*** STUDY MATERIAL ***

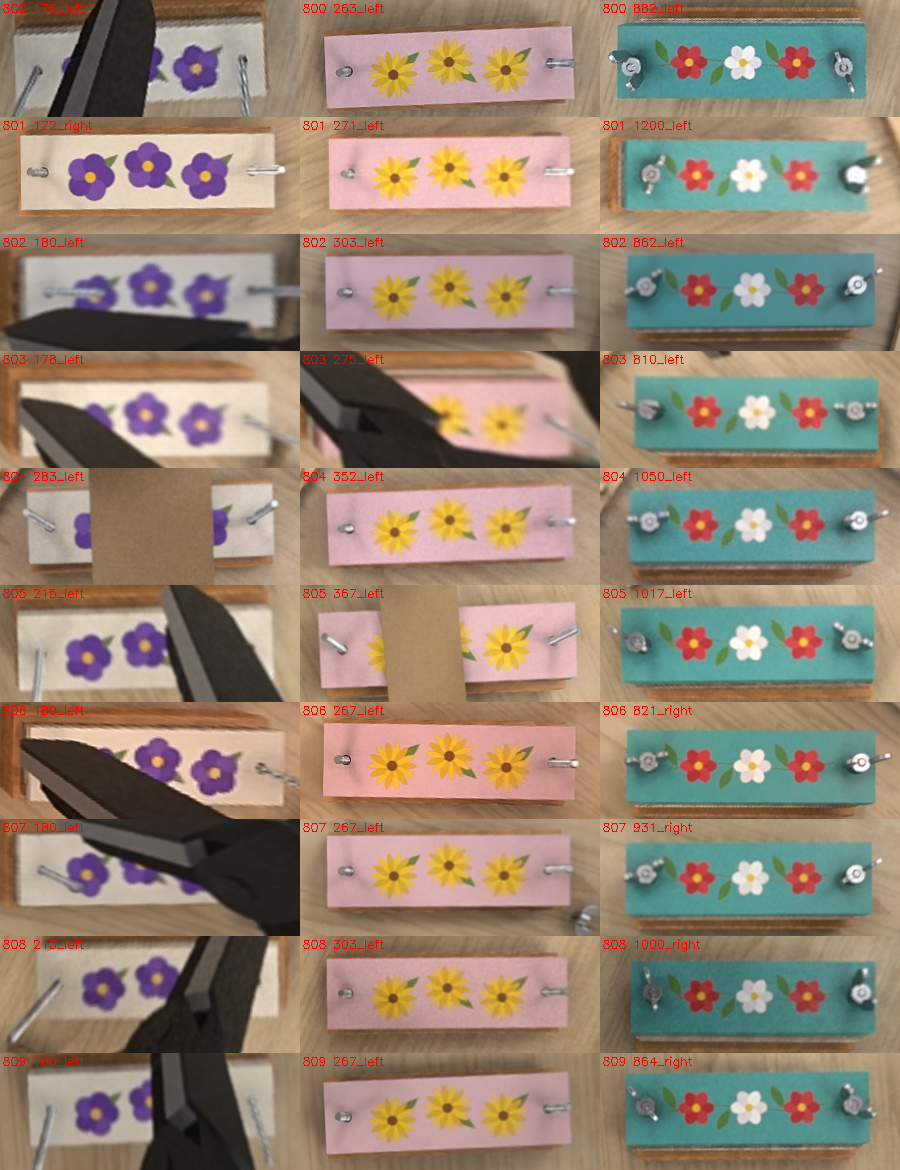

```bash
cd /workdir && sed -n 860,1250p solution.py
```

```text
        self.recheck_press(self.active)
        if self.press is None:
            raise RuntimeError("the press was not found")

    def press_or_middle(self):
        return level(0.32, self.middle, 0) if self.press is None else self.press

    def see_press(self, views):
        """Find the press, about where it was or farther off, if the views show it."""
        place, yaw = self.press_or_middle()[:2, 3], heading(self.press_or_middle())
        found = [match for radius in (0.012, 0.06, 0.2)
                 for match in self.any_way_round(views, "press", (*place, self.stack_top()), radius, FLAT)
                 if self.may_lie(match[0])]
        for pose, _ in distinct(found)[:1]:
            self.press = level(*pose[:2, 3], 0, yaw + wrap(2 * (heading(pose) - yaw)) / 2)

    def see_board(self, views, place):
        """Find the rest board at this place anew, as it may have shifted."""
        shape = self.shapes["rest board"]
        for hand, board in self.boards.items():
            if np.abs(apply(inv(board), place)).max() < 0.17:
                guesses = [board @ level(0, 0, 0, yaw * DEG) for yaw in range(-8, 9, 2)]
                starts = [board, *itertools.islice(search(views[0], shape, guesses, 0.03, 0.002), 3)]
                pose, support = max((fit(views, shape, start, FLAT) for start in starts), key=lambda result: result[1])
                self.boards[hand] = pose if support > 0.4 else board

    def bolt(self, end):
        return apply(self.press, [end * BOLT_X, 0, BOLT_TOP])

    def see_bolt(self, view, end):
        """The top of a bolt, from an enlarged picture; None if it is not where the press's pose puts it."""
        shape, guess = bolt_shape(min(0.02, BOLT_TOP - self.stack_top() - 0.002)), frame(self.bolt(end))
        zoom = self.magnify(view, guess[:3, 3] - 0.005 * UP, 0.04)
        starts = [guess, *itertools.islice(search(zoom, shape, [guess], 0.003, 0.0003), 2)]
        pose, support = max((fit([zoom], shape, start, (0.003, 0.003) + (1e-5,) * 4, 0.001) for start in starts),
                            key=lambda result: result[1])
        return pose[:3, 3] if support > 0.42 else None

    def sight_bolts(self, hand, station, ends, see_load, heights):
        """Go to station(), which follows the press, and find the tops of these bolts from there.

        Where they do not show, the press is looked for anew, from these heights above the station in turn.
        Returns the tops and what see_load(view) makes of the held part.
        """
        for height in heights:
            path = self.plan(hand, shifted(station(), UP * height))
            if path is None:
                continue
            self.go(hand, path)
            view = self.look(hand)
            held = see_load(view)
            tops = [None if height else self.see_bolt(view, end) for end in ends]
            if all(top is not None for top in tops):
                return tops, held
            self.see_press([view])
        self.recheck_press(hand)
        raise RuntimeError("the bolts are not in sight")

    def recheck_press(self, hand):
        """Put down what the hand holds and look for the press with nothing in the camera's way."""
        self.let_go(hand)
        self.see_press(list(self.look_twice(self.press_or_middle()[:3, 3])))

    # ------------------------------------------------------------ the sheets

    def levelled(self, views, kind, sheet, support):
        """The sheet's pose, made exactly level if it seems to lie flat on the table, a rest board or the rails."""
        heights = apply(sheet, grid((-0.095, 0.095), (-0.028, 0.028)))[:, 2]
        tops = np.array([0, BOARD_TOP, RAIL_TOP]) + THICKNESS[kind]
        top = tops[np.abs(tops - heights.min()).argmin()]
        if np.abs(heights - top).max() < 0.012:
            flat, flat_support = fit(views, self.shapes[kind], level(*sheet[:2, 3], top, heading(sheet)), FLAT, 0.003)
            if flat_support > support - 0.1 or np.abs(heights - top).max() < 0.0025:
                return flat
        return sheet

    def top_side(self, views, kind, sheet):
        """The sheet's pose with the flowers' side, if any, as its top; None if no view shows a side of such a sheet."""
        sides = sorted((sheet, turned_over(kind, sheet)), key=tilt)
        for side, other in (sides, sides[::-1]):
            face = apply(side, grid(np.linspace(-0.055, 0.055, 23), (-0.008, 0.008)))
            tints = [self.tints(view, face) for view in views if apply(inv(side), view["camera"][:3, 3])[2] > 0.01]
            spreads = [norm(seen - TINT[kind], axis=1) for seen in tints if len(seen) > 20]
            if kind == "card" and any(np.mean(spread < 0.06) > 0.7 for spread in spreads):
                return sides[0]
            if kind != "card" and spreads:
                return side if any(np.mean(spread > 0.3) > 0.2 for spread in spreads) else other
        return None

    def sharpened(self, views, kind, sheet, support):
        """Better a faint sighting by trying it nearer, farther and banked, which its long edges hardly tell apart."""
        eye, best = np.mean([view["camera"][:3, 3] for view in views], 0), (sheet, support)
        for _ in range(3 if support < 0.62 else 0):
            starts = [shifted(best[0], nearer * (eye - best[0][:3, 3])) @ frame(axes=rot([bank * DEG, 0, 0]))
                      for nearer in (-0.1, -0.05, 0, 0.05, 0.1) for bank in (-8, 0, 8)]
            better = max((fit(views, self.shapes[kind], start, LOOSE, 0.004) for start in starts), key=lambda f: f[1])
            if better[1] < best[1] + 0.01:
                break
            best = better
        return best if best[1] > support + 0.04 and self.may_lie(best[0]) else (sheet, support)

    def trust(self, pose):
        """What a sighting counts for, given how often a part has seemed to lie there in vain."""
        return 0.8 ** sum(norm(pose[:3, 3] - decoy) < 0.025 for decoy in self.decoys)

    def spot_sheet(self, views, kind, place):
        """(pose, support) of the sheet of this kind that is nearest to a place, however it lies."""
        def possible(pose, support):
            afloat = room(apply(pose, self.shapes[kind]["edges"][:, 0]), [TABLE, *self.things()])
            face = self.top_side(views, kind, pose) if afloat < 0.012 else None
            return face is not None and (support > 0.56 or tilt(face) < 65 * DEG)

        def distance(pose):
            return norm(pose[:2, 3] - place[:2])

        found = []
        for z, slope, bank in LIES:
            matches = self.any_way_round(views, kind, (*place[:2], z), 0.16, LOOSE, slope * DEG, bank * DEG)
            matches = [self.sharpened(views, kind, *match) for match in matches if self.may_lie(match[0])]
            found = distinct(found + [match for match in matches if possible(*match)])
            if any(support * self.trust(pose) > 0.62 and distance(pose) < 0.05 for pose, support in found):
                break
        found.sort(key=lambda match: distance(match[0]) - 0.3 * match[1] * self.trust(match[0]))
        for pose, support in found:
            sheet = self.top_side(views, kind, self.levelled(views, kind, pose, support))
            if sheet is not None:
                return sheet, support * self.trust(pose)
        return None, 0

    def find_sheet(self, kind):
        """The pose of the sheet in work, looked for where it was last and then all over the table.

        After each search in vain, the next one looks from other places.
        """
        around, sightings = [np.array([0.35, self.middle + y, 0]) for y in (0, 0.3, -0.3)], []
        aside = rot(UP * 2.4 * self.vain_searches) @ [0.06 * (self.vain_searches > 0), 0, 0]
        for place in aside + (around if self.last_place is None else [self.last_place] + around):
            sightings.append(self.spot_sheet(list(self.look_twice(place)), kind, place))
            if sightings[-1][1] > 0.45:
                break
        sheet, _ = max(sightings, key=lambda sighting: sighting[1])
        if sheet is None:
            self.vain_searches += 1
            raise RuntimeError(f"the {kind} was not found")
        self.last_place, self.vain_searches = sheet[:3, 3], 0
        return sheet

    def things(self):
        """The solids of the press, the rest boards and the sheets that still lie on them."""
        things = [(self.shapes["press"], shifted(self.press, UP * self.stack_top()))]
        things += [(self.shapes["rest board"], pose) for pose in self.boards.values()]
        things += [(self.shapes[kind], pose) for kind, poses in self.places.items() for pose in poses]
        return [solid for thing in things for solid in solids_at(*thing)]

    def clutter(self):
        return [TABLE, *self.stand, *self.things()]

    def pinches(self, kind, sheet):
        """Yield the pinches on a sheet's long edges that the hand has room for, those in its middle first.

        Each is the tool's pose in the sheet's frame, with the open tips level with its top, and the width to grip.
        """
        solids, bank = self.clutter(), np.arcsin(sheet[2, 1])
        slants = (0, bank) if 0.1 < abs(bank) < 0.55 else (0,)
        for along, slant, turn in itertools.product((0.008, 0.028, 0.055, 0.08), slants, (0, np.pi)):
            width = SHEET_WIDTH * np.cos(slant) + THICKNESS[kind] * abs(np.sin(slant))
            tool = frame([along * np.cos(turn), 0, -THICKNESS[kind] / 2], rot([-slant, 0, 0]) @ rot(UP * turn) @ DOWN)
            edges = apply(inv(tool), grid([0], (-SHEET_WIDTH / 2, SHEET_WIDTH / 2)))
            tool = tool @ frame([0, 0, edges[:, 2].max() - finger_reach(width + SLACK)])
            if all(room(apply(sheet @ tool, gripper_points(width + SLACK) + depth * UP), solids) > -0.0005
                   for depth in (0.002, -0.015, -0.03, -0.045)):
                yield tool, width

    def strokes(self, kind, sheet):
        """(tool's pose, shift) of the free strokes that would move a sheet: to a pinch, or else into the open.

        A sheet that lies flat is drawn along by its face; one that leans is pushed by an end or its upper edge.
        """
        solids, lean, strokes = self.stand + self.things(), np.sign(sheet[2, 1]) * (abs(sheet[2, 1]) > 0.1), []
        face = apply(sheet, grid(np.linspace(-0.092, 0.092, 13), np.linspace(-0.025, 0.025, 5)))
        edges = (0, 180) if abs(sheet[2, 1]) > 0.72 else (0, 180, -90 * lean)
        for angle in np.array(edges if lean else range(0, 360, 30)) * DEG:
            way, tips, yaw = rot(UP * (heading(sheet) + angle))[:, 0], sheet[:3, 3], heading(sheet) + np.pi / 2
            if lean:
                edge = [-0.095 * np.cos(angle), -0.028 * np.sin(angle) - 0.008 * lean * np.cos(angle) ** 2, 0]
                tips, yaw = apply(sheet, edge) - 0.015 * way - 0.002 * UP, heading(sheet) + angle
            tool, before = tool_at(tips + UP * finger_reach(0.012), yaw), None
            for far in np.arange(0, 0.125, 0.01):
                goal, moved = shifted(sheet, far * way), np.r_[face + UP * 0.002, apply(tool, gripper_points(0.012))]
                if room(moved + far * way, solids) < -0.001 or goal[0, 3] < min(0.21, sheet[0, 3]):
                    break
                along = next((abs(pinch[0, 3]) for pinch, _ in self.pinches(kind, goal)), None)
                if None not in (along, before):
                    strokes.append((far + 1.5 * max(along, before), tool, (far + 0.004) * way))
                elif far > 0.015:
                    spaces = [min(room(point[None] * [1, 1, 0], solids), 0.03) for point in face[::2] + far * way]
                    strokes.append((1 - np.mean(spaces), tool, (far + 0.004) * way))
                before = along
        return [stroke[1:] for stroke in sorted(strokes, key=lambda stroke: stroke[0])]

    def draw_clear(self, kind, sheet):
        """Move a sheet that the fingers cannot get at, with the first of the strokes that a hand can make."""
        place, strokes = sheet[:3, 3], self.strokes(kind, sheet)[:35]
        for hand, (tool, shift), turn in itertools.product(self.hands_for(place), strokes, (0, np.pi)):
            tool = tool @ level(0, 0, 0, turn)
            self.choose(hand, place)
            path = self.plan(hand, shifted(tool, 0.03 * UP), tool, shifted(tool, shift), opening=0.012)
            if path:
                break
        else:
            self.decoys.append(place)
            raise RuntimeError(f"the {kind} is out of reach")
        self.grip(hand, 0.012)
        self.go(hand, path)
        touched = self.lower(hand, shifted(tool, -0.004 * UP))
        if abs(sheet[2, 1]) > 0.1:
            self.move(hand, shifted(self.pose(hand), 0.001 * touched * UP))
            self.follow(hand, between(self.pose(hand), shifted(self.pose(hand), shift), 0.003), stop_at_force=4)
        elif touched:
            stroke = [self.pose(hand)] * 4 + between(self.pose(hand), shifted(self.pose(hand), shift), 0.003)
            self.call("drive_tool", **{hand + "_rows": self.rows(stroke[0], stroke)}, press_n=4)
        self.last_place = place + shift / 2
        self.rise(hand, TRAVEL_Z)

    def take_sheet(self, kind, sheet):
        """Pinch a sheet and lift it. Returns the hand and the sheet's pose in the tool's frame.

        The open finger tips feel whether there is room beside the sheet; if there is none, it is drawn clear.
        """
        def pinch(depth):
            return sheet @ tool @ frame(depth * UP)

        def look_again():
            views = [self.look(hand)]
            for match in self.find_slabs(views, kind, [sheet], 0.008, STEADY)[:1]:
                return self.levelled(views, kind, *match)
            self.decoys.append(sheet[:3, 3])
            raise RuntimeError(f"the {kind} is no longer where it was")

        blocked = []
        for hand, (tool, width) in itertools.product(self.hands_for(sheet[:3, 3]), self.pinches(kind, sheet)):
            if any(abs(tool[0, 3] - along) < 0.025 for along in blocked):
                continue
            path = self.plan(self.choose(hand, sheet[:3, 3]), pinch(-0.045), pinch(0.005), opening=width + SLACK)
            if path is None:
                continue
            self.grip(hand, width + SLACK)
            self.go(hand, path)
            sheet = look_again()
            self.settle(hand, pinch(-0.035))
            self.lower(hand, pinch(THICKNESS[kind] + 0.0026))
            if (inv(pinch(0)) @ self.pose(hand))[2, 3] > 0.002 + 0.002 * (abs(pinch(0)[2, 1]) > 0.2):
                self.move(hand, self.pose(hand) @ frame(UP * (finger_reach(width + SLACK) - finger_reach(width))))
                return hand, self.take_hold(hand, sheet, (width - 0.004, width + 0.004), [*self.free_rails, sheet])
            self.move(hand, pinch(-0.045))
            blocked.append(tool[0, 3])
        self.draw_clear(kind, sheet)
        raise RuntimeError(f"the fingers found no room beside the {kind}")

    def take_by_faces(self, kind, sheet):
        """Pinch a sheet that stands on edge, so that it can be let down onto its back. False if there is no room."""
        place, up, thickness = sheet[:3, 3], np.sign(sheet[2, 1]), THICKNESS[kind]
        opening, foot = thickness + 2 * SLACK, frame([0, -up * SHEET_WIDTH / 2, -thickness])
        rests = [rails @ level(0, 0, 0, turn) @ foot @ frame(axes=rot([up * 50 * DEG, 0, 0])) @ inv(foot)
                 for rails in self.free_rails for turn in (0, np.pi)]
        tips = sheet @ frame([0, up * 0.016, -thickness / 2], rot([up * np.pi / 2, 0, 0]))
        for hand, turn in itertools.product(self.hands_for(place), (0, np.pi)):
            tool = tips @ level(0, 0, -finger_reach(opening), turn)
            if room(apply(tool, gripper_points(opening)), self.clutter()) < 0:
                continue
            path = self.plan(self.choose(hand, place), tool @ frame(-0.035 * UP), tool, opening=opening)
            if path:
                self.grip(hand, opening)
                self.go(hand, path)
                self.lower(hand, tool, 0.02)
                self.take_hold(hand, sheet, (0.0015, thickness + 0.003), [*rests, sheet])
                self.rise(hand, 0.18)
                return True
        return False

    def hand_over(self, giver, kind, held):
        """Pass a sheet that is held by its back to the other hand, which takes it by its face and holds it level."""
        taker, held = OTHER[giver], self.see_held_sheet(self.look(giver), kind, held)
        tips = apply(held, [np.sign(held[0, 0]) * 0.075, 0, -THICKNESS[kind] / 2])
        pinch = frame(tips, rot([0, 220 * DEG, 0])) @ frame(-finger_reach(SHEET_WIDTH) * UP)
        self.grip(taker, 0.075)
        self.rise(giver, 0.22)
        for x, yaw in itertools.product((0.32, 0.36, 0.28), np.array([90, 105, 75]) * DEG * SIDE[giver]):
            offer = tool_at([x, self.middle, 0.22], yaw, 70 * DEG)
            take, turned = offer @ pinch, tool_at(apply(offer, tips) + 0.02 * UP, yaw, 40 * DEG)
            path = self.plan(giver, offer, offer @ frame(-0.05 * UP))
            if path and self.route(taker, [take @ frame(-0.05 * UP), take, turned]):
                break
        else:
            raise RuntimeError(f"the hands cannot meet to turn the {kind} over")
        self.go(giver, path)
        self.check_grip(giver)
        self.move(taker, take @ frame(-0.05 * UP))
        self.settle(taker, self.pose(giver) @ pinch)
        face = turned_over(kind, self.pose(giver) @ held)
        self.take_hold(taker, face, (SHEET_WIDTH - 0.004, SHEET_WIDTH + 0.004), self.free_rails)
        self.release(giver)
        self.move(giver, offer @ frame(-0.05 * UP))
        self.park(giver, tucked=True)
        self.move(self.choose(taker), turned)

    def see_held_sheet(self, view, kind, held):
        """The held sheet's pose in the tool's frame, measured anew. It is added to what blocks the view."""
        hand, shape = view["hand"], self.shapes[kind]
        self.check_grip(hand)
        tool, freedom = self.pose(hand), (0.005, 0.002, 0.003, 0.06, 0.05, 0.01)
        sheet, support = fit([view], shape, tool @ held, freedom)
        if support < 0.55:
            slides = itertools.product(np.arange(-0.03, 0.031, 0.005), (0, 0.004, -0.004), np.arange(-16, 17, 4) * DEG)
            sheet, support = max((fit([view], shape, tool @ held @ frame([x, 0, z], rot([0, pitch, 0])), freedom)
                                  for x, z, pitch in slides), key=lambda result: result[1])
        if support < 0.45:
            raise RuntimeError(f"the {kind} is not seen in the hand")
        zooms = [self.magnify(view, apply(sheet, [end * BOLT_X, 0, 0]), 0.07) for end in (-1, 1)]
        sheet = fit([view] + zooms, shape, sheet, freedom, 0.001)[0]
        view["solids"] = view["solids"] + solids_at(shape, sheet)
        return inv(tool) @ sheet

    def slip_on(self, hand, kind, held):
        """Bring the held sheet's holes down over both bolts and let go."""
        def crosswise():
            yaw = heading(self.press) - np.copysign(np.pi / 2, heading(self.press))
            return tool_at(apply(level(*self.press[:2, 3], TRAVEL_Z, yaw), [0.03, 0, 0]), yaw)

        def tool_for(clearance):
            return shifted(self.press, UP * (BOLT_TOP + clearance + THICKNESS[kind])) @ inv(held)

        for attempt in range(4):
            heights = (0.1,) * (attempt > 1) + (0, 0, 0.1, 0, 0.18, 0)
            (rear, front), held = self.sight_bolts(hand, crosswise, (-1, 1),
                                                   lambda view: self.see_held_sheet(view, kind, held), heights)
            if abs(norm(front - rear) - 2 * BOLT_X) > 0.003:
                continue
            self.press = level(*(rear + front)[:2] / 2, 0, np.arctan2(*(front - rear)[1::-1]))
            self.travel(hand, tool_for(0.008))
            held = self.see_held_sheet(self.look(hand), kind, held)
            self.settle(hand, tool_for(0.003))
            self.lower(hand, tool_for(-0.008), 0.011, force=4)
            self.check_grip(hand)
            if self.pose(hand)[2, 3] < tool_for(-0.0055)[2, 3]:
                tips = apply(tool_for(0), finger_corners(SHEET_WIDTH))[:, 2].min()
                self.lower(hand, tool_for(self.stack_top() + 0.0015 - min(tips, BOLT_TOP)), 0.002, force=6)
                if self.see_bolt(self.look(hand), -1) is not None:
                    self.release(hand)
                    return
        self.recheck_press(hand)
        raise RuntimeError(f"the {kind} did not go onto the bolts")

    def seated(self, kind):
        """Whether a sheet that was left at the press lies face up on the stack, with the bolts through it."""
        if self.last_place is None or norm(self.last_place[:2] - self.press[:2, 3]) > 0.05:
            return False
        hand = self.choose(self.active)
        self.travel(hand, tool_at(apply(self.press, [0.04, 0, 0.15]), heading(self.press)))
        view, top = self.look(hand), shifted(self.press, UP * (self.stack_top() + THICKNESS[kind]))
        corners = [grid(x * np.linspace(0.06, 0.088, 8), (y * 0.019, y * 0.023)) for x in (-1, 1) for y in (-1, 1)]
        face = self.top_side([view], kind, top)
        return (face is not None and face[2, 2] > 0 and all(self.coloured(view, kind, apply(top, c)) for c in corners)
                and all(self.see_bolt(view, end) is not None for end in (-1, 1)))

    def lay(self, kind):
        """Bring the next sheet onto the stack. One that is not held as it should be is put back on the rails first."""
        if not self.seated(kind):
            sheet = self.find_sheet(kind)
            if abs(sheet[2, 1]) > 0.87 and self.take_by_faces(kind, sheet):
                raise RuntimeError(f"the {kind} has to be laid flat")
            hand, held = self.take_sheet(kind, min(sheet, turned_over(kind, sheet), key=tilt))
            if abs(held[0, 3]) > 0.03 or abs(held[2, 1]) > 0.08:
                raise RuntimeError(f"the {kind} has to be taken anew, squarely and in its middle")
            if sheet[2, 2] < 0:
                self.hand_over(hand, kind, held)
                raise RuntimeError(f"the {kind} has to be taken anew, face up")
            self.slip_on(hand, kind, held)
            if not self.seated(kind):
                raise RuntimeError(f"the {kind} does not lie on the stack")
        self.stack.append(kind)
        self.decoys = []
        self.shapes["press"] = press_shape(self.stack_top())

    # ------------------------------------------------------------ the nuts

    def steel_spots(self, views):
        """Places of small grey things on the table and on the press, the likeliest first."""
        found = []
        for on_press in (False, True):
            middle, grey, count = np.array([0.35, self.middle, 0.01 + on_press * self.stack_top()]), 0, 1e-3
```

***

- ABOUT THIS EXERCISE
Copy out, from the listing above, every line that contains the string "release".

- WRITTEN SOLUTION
        self.release(giver)
                    self.release(hand)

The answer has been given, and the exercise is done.